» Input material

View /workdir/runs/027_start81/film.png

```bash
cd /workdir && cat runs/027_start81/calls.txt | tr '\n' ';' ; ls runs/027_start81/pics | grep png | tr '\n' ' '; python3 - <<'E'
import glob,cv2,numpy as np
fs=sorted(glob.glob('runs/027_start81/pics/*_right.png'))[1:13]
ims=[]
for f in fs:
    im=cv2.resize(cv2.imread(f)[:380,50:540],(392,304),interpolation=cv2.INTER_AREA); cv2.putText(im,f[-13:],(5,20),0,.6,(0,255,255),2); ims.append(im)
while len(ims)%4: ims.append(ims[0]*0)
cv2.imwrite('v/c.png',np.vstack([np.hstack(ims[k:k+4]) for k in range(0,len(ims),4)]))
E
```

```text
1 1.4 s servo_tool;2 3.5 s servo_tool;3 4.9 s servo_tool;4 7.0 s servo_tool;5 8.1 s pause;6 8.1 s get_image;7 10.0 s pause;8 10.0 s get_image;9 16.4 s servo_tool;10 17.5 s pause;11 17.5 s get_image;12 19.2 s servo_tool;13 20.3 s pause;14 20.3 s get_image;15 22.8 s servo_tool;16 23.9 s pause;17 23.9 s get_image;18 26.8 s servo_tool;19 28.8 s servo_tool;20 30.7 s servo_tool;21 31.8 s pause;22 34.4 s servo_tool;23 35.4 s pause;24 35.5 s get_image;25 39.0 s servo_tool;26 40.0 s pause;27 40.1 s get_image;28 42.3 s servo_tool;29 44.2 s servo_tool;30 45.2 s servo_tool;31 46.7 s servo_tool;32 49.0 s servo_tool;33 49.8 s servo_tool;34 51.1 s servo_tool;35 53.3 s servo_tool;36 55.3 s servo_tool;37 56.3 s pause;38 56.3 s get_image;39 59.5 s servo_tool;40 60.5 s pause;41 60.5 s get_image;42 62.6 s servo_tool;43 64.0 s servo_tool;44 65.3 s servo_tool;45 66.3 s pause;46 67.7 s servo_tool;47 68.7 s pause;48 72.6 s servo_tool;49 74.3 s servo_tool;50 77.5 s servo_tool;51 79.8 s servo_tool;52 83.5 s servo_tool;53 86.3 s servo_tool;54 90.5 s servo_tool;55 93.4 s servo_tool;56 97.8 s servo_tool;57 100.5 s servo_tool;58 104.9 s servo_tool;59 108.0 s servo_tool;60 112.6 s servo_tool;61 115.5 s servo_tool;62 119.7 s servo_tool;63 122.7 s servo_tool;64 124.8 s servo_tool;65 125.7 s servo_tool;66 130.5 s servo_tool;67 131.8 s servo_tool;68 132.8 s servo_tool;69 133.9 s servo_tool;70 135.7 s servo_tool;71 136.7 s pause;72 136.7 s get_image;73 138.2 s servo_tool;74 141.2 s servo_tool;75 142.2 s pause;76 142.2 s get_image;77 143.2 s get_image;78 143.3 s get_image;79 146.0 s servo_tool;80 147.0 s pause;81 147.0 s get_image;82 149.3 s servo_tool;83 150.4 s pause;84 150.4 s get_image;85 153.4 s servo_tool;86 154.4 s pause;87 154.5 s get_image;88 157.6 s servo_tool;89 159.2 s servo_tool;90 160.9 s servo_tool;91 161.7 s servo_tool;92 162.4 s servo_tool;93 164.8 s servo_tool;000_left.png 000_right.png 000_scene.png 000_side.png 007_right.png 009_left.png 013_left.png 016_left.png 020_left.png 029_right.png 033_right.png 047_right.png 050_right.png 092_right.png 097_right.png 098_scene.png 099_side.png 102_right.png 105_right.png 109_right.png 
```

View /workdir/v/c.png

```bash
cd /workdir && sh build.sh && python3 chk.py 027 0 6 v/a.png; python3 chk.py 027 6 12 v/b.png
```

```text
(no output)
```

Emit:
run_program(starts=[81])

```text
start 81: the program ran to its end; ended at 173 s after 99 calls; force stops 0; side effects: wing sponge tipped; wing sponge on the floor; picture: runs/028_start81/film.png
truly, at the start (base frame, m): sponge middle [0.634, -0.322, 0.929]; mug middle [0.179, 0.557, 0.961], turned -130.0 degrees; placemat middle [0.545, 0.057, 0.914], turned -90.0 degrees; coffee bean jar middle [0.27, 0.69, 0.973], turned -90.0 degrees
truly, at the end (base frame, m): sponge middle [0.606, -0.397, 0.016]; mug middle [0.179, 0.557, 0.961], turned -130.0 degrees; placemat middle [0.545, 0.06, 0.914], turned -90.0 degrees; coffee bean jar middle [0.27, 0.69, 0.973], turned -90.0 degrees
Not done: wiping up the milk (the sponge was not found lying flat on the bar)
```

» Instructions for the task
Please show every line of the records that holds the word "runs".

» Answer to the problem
View /workdir/runs/027_start81/film.png
cd /workdir && cat runs/027_start81/calls.txt | tr '\n' ';' ; ls runs/027_start81/pics | grep png | tr '\n' ' '; python3 - <<'E'
fs=sorted(glob.glob('runs/027_start81/pics/*_right.png'))[1:13]
start 81: the program ran to its end; ended at 173 s after 99 calls; force stops 0; side effects: wing sponge tipped; wing sponge on the floor; picture: runs/028_start81/film.png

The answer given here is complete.